The Jason Jacques Gallery announces the opening of Spring Dance, a joint exhibition featuring new work of Michael Geertsen and John Souter. Each artist expands the limits of the ceramic medium and the preconceptions and connotative biases with which it is viewed. There will be a reception for the artists on April 4, from 6 to 8pm and the exhibition will be on view at 29 East 73rd Street through April 26th.
Michael Geertsen, a Danish sculptor, is known through his works’ interrogation of the cultural and artistic places that ceramic inhabits, as well as its position in the future. His work is assemblages of thrown, cut, and rearranged forms that are glazed in striking, bright colors, and placed in exacting positions. They exist in a world between still life and sculpture, on the cusp between imagined utility and brokenness. His intention is not to copy nor imitate, rather “to quote the proportions and form of the vase.” Geertsen inverts all of the aspects of a ceramic object that seem to signify functionality— a rim, a leg, a handle— and in doing so reminds the viewer both of the medium’s origins in necessity and its boundless potential.

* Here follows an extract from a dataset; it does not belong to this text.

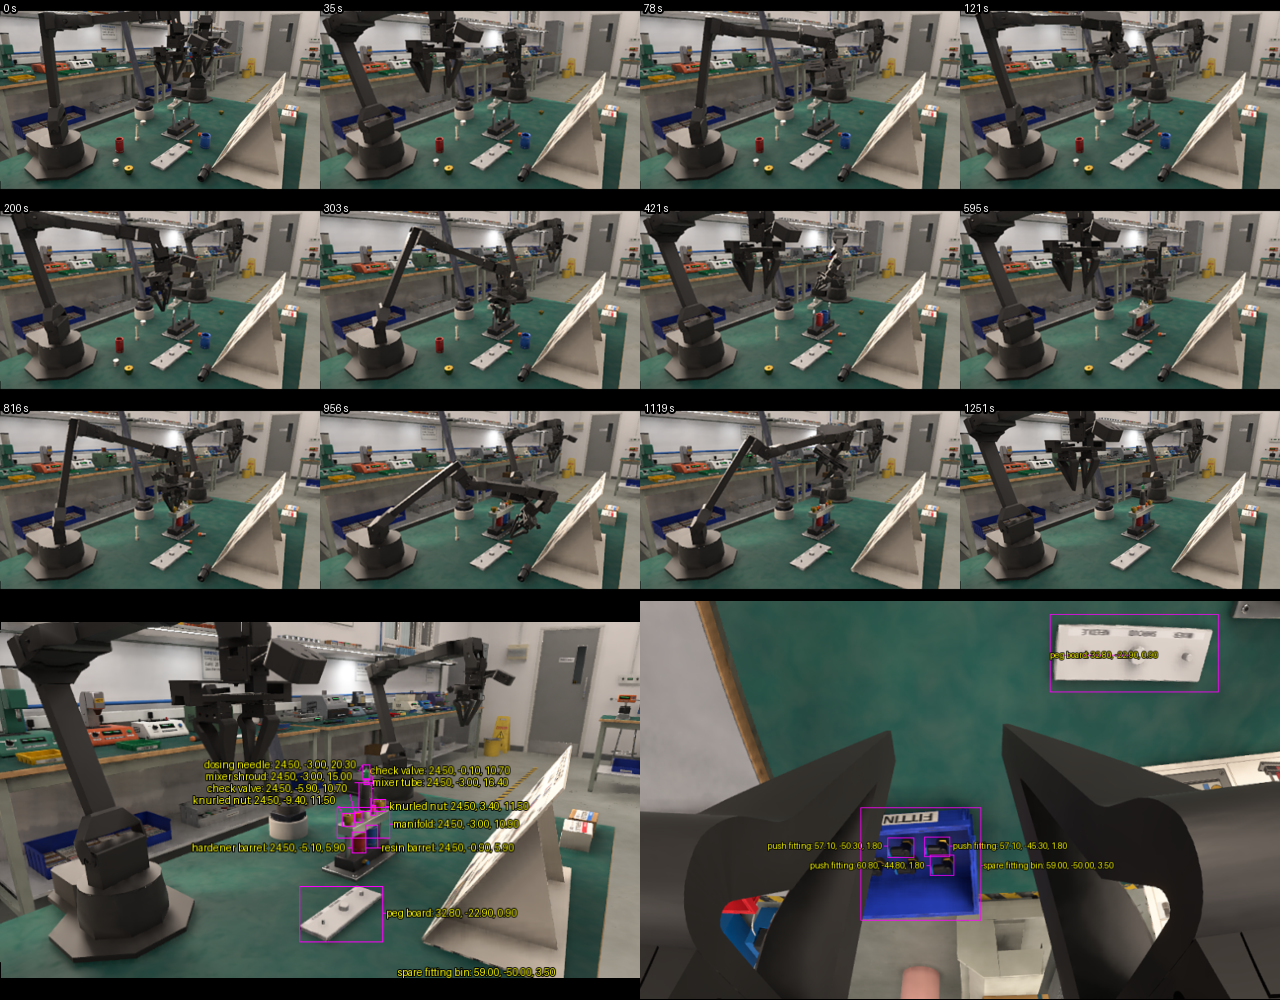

John Souter, an American visual artist working in Philadelphia, used mixed-media, rich texture, and vibrant hues in his work to push past notions of purity and to present ceramic as a versatile material in dialogue with other mediums. Beyond the formal qualities of his abstract-figurations, Souter’s works question not only the boundaries of clay but of sculpture itself. They stand on their own plinths and pedestals, or contain themselves within cases, blurring the boundary between the whimsy of the art object and the pragmatism of display. Drawn to observation and reflection, Souter deals with issues of origin and being, asking “When does a thing die? When is a thing born? At what point does one transition into another to become a thing that is stuck in innocent gesture?”
Spring Dance is a part of the Jason Jacques Gallery contemporary program and its larger dedication to showing works in its historic East Side location in ongoing dialogue between past and present.